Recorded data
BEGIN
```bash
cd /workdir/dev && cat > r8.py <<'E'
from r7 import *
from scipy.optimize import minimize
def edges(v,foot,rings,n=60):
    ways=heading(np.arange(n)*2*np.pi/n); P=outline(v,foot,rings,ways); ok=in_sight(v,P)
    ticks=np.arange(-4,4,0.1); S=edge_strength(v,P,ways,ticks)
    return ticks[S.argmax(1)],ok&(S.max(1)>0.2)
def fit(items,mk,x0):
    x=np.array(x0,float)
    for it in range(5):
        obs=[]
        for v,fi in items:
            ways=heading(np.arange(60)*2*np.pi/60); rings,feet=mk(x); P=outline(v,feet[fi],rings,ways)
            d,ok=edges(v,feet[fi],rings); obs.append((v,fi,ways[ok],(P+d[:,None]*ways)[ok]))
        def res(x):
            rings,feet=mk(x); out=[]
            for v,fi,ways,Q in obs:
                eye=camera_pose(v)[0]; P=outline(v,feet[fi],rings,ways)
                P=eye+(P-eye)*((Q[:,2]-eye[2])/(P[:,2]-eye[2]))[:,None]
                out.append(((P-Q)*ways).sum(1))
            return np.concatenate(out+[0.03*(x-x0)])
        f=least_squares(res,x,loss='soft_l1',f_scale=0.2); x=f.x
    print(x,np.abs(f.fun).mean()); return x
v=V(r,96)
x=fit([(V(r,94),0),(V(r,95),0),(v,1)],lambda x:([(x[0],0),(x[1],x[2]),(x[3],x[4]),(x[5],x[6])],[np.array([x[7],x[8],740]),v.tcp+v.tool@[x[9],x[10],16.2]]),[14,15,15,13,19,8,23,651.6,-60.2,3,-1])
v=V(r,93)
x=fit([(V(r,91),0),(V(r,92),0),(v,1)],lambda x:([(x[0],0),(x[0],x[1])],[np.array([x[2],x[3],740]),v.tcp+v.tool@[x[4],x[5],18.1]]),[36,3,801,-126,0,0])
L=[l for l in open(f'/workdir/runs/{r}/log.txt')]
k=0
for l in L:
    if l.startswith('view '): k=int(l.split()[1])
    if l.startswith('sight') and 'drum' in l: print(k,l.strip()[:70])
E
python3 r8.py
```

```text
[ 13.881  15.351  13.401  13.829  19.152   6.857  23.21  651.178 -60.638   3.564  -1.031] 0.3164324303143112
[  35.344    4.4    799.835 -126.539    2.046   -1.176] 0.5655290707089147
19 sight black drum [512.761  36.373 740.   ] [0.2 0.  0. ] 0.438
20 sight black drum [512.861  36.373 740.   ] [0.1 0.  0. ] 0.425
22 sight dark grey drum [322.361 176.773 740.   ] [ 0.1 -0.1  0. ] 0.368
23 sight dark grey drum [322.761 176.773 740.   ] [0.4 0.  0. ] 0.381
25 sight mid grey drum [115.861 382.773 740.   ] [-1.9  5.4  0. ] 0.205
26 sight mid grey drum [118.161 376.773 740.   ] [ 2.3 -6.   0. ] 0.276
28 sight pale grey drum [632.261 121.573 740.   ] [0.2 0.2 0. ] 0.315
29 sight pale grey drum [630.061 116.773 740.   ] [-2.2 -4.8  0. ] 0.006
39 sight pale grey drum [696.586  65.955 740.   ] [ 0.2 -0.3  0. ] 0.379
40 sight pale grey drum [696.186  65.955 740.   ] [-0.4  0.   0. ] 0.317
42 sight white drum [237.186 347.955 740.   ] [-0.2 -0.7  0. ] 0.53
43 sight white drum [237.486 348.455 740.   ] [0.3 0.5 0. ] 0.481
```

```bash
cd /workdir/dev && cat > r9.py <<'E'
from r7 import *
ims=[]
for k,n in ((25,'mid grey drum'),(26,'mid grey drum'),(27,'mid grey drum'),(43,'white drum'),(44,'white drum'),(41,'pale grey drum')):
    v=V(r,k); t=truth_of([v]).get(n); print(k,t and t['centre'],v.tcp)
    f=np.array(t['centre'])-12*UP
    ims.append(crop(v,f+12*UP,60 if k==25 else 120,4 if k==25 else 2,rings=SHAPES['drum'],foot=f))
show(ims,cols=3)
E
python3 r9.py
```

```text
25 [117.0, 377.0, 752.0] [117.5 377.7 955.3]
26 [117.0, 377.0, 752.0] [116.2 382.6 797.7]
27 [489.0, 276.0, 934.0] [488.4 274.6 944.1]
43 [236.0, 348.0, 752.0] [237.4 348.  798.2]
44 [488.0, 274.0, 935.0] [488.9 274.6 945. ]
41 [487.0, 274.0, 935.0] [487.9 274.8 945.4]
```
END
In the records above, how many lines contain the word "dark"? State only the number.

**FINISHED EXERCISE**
2